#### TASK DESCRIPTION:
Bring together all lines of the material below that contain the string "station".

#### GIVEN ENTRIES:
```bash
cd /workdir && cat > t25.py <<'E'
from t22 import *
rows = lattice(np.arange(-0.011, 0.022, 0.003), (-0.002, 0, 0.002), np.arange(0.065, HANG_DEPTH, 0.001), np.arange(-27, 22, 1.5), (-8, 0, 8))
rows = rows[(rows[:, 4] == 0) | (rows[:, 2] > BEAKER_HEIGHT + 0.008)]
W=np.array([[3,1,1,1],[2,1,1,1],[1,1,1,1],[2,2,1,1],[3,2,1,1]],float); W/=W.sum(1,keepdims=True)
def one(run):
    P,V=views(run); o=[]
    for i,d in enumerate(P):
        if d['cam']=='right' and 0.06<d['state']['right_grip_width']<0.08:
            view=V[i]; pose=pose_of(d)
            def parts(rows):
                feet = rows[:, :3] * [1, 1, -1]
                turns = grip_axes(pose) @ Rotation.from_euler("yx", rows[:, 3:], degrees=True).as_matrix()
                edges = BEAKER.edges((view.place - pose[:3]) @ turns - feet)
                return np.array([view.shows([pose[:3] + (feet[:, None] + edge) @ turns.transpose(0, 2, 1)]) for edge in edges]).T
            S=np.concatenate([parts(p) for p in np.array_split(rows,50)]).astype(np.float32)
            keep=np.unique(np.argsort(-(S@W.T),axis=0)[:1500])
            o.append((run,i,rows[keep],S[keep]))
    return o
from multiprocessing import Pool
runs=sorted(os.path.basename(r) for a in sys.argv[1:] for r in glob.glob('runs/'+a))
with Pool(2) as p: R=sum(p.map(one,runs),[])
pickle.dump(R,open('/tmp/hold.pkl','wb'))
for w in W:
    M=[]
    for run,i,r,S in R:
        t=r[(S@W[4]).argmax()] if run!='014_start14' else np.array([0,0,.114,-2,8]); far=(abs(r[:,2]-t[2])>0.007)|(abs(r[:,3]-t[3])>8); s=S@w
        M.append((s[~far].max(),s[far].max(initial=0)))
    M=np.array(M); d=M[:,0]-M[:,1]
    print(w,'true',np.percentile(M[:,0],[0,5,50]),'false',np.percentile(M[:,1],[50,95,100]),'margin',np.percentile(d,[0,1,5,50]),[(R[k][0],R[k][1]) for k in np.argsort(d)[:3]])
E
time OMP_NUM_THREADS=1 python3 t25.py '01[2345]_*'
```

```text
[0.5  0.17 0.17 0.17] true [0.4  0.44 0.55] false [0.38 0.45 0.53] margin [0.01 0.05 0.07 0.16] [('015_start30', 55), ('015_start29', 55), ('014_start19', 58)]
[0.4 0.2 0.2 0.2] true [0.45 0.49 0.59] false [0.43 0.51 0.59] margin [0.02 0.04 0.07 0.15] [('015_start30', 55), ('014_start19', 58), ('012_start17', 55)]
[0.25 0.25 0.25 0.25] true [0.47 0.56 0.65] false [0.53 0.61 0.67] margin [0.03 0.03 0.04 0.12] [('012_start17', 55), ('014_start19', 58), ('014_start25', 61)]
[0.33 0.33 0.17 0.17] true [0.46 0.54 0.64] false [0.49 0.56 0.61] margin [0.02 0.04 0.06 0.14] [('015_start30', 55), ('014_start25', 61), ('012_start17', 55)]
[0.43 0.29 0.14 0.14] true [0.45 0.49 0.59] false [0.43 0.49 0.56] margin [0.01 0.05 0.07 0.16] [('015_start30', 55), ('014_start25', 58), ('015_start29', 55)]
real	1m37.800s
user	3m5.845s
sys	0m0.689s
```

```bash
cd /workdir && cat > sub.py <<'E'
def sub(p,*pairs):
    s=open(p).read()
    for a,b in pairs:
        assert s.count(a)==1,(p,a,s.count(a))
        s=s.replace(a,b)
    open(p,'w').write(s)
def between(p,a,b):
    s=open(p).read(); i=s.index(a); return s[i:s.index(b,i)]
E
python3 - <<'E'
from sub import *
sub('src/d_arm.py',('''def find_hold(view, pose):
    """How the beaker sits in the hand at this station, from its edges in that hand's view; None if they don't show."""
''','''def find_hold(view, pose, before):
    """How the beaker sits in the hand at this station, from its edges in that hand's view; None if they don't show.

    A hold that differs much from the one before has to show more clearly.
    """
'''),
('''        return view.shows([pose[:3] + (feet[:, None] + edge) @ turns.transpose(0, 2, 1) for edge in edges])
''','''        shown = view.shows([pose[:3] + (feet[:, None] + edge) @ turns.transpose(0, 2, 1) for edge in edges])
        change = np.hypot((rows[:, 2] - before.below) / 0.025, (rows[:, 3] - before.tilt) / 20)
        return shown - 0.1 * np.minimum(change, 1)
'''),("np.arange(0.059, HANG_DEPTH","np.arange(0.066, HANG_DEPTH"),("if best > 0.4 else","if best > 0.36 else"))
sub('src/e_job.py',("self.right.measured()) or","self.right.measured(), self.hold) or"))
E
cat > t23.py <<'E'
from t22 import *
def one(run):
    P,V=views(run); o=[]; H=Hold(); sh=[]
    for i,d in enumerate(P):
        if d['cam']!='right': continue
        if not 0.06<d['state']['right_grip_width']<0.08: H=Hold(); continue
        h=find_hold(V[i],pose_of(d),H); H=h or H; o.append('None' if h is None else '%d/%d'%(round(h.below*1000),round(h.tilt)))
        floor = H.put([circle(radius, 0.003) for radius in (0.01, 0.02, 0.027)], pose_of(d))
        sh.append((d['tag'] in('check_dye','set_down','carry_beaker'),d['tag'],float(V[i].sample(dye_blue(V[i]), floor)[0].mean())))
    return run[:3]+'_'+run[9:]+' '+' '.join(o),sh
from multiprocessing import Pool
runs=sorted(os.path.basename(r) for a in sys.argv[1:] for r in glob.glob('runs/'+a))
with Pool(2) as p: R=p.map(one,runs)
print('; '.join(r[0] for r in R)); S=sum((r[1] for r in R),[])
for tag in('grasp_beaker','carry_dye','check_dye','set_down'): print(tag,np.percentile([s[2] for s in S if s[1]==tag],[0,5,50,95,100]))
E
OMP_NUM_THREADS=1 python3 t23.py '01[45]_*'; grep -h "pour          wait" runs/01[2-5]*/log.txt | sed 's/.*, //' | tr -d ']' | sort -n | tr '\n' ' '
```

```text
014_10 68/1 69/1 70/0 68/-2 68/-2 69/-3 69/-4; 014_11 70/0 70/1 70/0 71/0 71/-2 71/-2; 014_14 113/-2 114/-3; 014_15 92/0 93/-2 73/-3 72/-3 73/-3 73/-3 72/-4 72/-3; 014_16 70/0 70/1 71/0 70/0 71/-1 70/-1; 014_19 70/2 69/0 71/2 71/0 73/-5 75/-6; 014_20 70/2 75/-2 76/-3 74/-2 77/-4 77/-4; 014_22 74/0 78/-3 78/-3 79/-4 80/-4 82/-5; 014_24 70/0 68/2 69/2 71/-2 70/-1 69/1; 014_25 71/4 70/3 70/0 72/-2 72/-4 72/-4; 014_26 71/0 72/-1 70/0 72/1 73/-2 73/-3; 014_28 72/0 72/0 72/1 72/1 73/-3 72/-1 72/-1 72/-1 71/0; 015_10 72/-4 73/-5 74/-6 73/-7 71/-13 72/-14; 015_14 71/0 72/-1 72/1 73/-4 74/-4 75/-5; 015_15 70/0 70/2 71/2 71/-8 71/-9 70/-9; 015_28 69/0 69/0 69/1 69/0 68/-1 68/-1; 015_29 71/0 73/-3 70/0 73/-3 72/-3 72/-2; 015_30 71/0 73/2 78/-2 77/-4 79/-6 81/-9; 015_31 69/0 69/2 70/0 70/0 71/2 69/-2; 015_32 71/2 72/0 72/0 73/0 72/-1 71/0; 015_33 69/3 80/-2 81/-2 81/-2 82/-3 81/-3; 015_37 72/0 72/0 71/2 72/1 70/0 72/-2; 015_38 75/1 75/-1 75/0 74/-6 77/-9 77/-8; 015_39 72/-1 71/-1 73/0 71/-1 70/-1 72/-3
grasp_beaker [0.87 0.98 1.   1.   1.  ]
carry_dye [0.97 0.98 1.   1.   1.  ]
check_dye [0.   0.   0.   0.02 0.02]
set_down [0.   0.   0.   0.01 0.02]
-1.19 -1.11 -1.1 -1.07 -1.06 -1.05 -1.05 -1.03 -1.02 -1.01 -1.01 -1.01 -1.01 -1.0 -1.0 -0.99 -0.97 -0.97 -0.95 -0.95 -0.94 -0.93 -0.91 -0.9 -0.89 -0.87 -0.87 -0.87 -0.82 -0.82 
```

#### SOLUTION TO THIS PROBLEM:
    """How the beaker sits in the hand at this station, from its edges in that hand's view; None if they don't show."""
    """How the beaker sits in the hand at this station, from its edges in that hand's view; None if they don't show.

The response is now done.